Я просмотрела свое расписание. Углубленный курс истории США, английский для отличников, охрана здоровья, журналистика, анатомия и физиология, оркестр и тригонометрия. Очевидно, я уже подписала смертный приговор своему будущему, когда записывалась на предметы в прошлом году.
— Выглядит симпатично, — сказала я, закидывая рюкзак за плечо и протискиваясь в дверь кабинета.
Коридор за дверью освещался тусклыми флуоресцентными лампами, отбрасывающими неясный отблеск на натертые воском полы. Мысленно я повторяла сама себе, что это моя школа. Здесь мое место. Хоть это и резало слух, я в очередной раз напомнила себе, что теперь я ученица предпоследнего года и, несмотря на то, что не могла вспомнить окончание предыдущего курса, в конце концов, непривычность сотрется.
Должна стереться.
Прозвенел звонок. В то же самое мгновение двери везде открылись и коридор заполнился людьми. Я слилась с потоком учеников, пробивающихся к туалетам, шкафчикам и автоматам с содовой. Я слегка вздернула подбородок и смотрела прямо вперед. Но я чувствовала на себе взгляды моих одноклассников, когда они смотрели на меня. Повторные взгляды, которые они бросали на меня, были уже изумленными.

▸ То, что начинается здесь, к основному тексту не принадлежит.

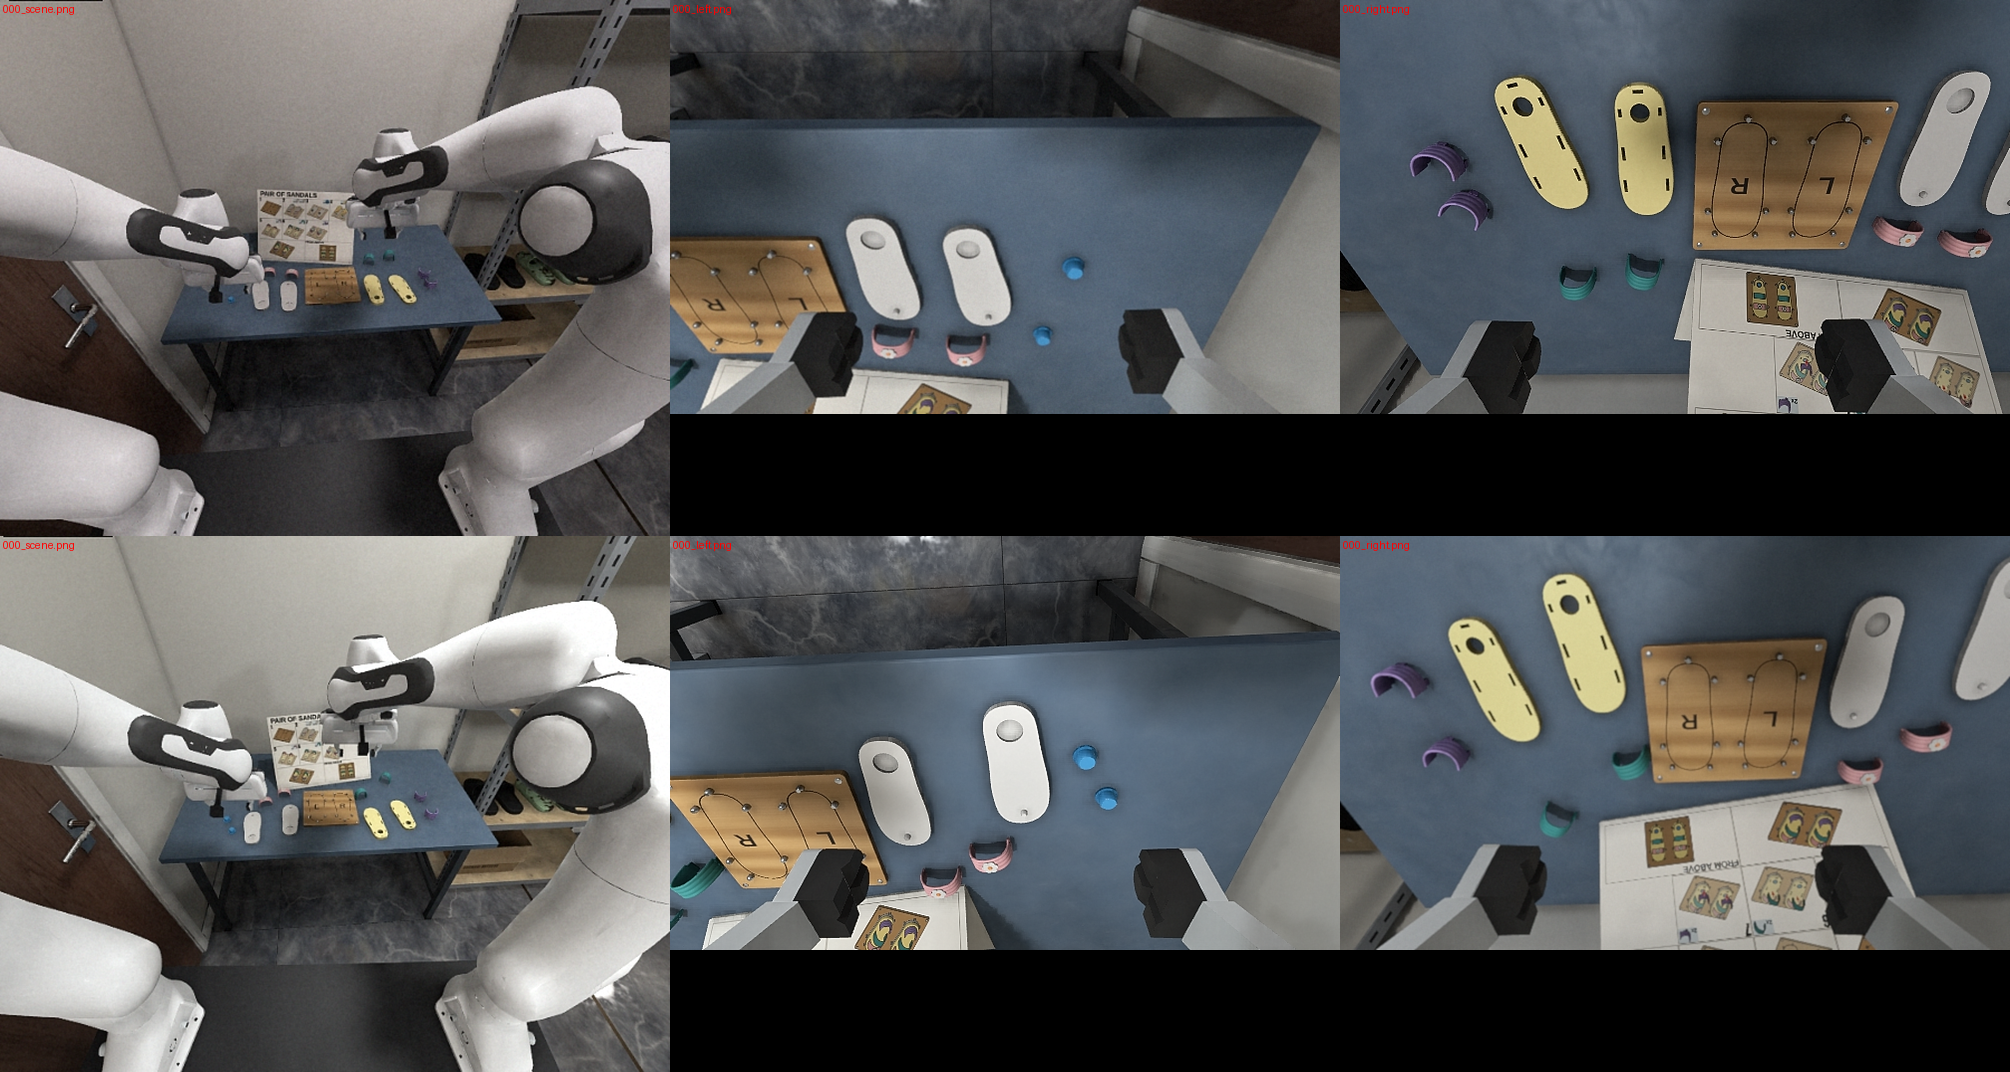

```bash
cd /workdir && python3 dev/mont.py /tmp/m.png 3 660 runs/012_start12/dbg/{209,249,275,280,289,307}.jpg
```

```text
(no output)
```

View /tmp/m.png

Они должны были уже знать, что я вернулась — моя история стала хитом местных новостей. А лицезрение меня живой и здоровой еще больше подкрепило сей факт. Их вопросы выплясывали впереди них самих и ясно читались в устремленных на меня любопытных взглядах.
Я перебирала пальцами страницы тетради, прижатой к груди, делая вид, что ищу что-то очень важное.
Добравшись до женского туалета, я заперлась в последней кабинке. Сползла вниз по стене, пока не плюхнулась на пол. В горле поднимался вкус желчи. Руки и ноги онемели. Губы онемели. Слезы капали с моего подбородка, но я не могла пошевелить даже рукой, чтобы стереть их.
Сколь бы сильно я не зажмуривалась, не отключала зрение, я все еще видела их косые, осуждающие лица. Я больше не была одной из них. Так или иначе, без каких-либо усилий с моей стороны, я стала аутсайдером.
Я посидела в кабинке еще несколько минут, пока не успокоилось дыхание и не исчезло желание поплакать. В класс идти не хотелось, но и домой тоже.
То, чего я действительно хотела, было невозможно. Вернуться назад во времени и получить второй шанс. Прожить все заново, начиная с той ночи, когда я исчезла.
Я только поднялась на ноги, когда услышала шепот у моего уха, подобный потоку холодного воздуха.
Голос был настолько тихим, что я едва слышала его. Мне даже показалось, что я сама его придумала. В конце концов, выдумывать что-то — все, на что я в последнее время годилась.
При звуке моего имени по рукам побежали мурашки. Замерев на месте, я напряглась, пытаясь снова услышать голос. Звук исходил не изнутри кабинки — в ней я была одна — но он, казалось, исходил и не из туалета.